It is very much a rural and agricultural area here. Vineyards are abundant in carefully tended neat rows. You often see people bent over in fields, and wondering what they are tending too. Tractors large and small can impede normally impatient fast-driving cars.

Uzès Market, Place aux Herbes

Wednesday Uzés Market at Place aux Herbes

Incredibly, John and I have had our little mas for three years now. The real estate listing said the mas was built in 1850. We have since learned that is a “blanket date” for certain homes, and our mas actually dates back to the late 1700’s, evidence by its ceilings and architectural nuances. That makes sense as we live in the older part of a village, and the mairie (town hall) down the street dates back to the 18th century too.

Our Mas Kitchen Ceiling

Our Village Mairie Amongst Open Fields And Poppies

Our mas was certainly updated and modernized, but it lacked the warmth and charm this little mas deserved.
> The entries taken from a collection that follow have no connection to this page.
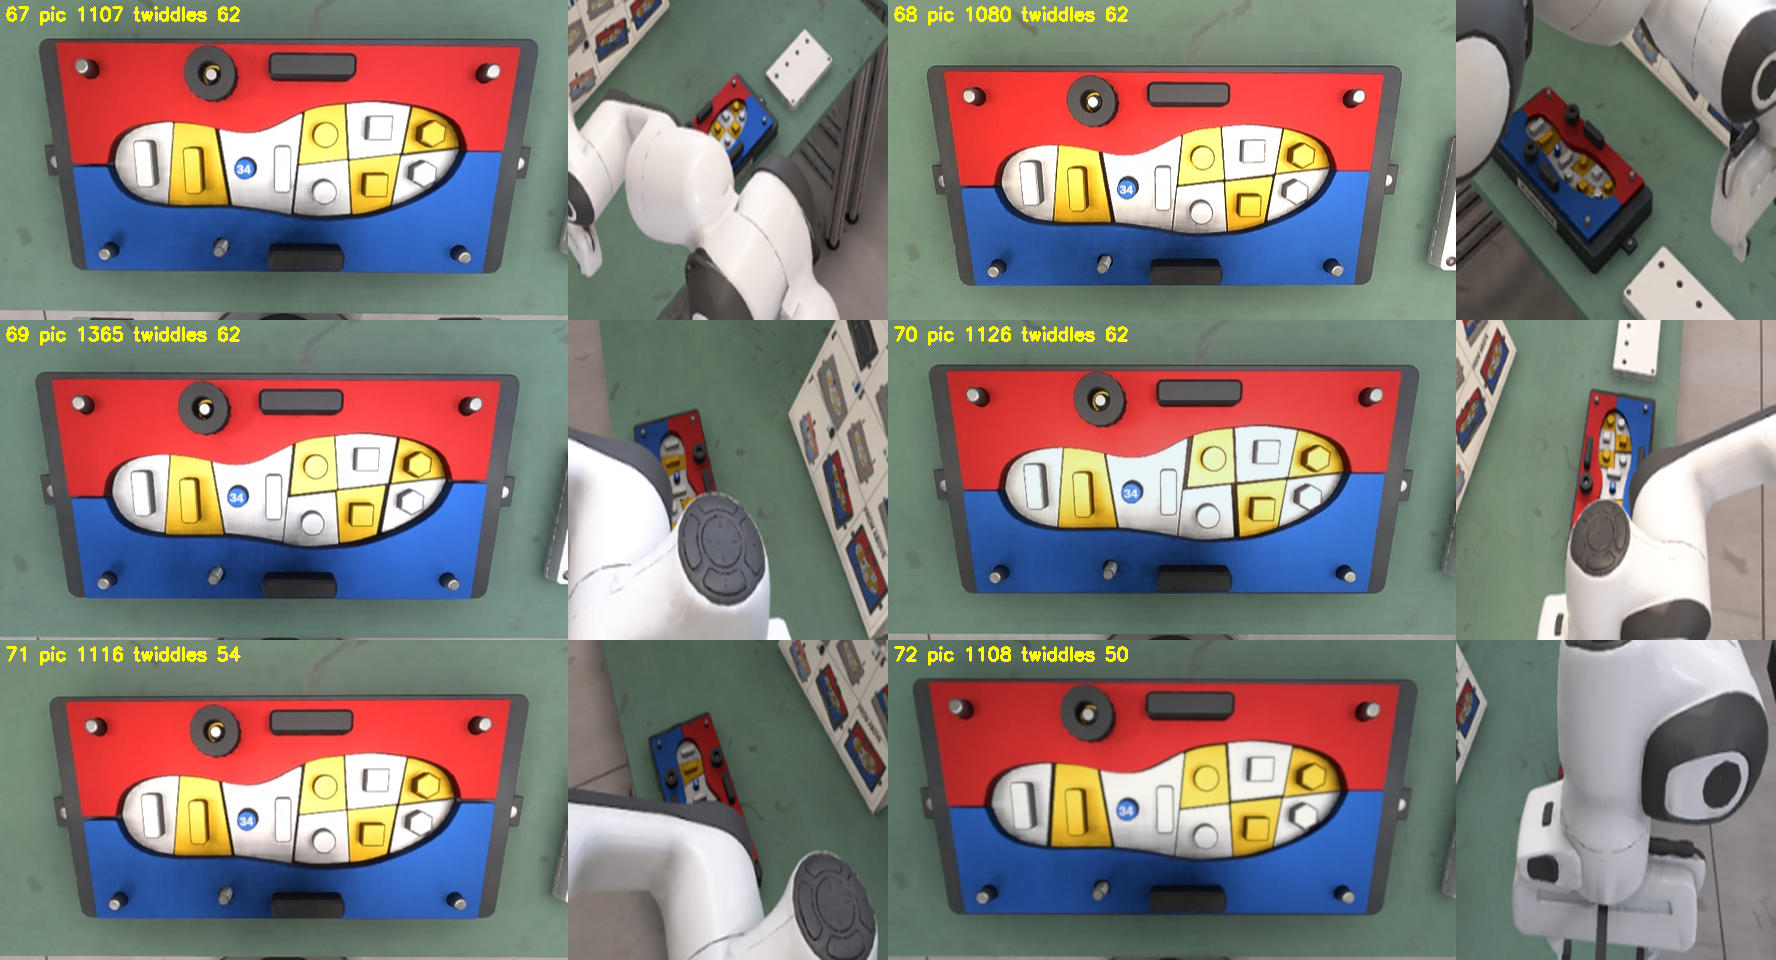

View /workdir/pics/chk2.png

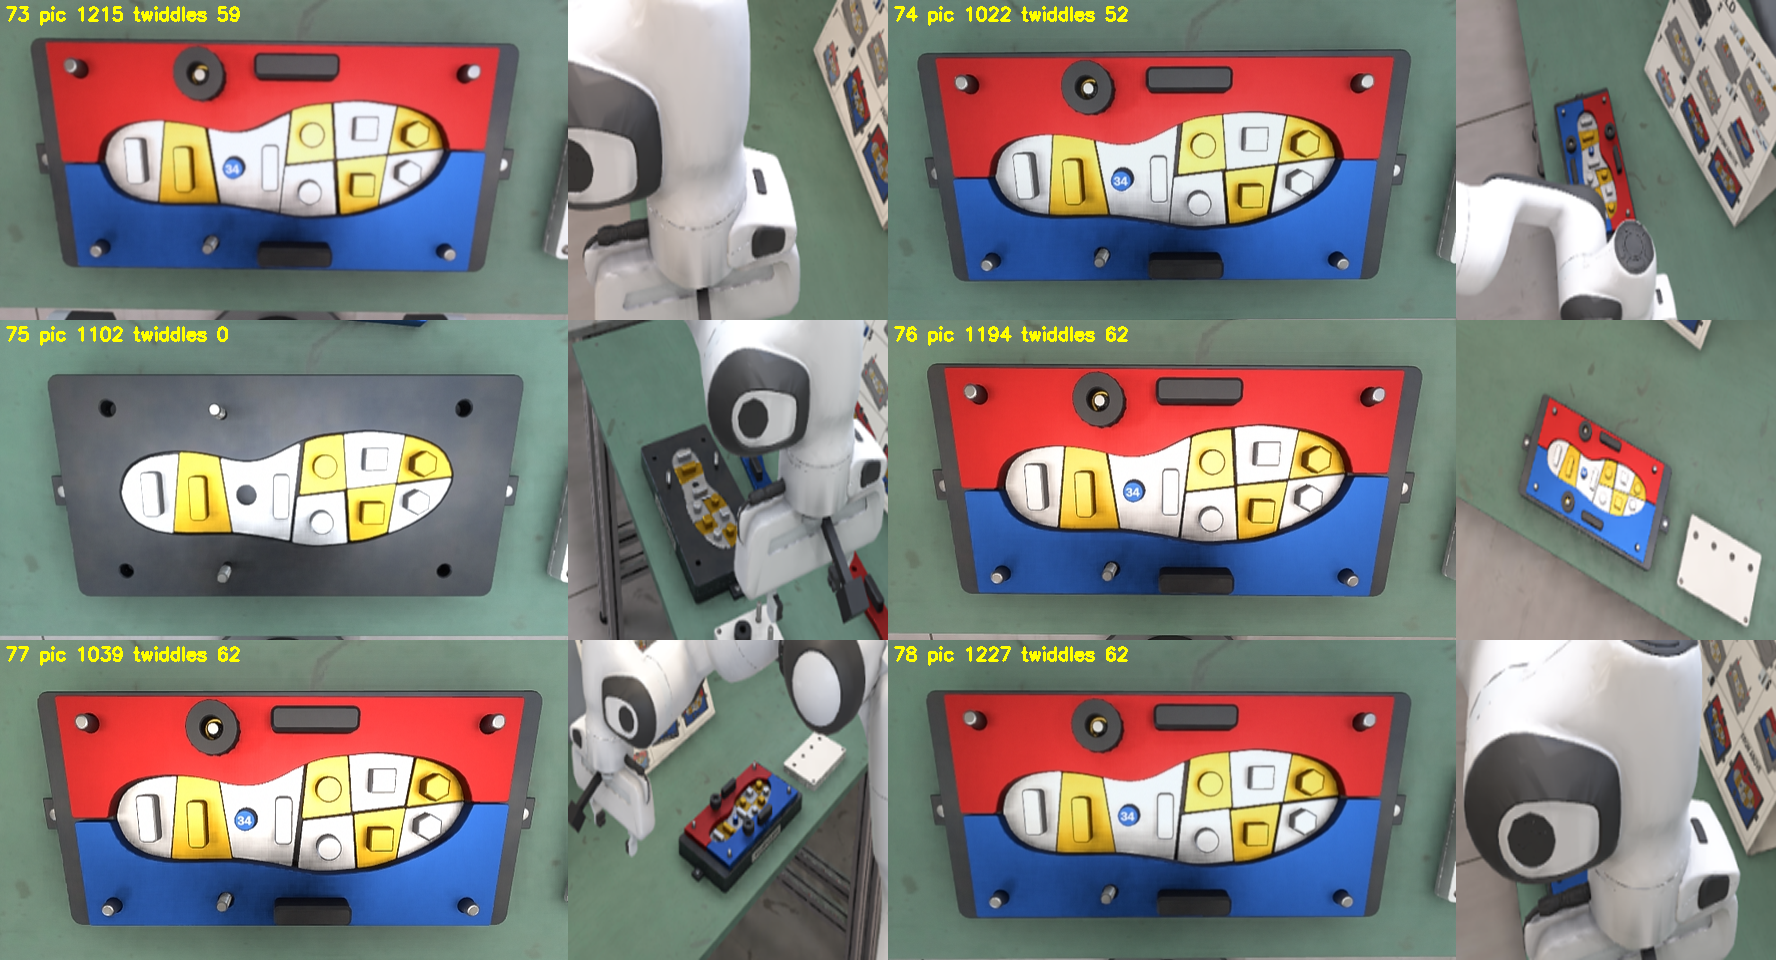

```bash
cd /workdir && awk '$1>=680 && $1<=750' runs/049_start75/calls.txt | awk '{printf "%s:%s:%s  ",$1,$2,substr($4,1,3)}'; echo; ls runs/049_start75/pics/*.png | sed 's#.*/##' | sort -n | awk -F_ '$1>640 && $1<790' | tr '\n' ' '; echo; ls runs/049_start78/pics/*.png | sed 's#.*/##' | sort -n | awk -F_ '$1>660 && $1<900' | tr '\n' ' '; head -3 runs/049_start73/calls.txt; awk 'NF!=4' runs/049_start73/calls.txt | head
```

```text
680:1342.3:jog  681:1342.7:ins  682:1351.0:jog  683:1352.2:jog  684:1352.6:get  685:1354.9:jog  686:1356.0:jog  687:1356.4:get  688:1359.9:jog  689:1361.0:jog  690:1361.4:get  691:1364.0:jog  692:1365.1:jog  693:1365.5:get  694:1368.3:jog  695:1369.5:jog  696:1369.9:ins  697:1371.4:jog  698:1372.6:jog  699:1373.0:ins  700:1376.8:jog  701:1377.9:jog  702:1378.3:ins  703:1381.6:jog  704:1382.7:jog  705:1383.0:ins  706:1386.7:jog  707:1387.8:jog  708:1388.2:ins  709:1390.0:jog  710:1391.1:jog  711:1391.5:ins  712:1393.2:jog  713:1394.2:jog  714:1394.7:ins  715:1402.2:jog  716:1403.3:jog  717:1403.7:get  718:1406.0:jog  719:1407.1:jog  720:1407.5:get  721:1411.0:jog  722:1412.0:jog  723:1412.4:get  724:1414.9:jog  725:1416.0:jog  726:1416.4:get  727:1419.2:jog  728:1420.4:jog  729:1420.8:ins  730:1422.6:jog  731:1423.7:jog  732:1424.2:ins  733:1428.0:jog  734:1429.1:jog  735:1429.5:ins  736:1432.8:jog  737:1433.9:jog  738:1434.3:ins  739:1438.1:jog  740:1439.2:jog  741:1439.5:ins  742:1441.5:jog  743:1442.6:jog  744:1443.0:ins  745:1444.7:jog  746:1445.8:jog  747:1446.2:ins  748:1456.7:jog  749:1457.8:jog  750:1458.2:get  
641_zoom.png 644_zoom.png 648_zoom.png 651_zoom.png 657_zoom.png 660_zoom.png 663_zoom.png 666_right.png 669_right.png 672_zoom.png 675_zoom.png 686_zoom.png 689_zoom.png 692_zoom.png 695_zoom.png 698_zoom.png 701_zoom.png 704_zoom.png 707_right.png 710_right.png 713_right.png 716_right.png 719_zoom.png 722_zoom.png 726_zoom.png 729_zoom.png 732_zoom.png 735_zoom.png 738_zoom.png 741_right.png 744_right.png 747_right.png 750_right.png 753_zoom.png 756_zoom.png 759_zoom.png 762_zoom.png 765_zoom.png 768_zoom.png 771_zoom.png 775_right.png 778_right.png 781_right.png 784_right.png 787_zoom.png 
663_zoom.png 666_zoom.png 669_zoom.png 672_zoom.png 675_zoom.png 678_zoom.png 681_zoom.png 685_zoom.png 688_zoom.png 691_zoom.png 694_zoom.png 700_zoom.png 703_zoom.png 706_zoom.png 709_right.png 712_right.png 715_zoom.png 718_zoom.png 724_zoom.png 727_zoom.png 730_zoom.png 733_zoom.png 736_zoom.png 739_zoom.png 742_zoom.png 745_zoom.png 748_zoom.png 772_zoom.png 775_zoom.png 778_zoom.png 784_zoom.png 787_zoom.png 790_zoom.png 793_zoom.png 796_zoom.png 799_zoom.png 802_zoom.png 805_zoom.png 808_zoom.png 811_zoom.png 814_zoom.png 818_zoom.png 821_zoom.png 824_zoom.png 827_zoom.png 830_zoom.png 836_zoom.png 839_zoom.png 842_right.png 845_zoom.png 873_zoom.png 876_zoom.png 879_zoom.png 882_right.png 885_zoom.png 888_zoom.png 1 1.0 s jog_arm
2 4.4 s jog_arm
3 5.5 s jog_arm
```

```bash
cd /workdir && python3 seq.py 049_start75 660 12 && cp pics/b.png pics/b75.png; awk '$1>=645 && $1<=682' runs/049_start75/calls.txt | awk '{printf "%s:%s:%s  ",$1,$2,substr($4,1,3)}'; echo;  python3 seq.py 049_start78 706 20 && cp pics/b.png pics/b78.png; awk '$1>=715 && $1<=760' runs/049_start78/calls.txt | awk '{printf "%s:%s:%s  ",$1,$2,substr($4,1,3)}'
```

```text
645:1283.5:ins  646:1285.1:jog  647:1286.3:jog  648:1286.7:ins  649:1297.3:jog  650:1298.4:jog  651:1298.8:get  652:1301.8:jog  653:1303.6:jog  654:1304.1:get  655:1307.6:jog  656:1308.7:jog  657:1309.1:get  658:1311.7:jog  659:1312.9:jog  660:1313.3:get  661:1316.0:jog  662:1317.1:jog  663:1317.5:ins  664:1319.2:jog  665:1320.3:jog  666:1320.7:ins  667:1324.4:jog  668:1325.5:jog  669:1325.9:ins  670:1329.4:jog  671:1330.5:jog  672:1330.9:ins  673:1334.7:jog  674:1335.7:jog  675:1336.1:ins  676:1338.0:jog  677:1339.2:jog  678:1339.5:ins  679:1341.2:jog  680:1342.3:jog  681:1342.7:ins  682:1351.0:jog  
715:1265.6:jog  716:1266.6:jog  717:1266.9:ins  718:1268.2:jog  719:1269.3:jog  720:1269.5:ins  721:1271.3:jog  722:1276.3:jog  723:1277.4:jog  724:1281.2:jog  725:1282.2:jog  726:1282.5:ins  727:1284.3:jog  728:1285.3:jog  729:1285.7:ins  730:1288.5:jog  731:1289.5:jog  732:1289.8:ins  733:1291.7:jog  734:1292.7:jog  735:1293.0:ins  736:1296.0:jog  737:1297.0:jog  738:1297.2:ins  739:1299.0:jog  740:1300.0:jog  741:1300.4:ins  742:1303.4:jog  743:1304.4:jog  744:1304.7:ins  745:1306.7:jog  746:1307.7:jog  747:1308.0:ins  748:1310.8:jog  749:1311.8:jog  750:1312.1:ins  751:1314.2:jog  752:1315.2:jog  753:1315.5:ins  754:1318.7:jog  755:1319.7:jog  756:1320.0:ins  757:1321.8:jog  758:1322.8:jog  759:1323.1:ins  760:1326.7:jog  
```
Three years later, we have just about completed our long list of desires. In fact, this trip, I listed 28 things , big and small, we did or found for the mas. Little changes that make a huge difference.

Most of the decorating is finished. Most “wants” have miraculously be found. With that said, I have enjoyed frequenting brocantes, flea markets, and vide greniers (local village sales) for items and pieces that fit in nicely and complement the period of the mas. I always have “edit” on my mind, as here in France especially, “less is more.”

I found on this trip an oil painting on canvas at one of my favorite flea markets. I love the content and colors so much. Much of my mas decoration is earth tone colors, and the blue flowers and copper pot pop the room. Besides, who can resist “Provence Blue.” You can find these wonderful paintings frequently at the flea markets and for very reasonable prices. Need I mention, that art is a very integral part of French life, as they excel in the “art of living.”

Blue Flower in Copper Pot Painting

Blue Flowers In A Copper Pot, A Flea Market Treasure

This time of year, there are a lot of fêtes, events, and happenings in the villages. Most are very local, and even word of mouth, as they are small, yet well attended. This year friends invited us to their small village, Sauve, where there is an annual Fête des Violons. A three day celebration that attracts violinists of all ages and ability to play together. The kickoff of this celebration is a mass of violinists playing together and parading through the village in a “pied piper” fashion. People are encouraged to follow and dance among the violinists, with surprise vignettes playing from a balcony or in a garden. This annual event was started to honor the traditional village life and folk music of the past, and remind new generations of both.

Sauve, Fête des Violons 2026

Fête des Violons at Sauve

John and I have made it a point to do a few short trips, two days and one night within easy driving distance of our home base. In Europe, distances are quite deceiving, taking much longer, and sometimes much slower.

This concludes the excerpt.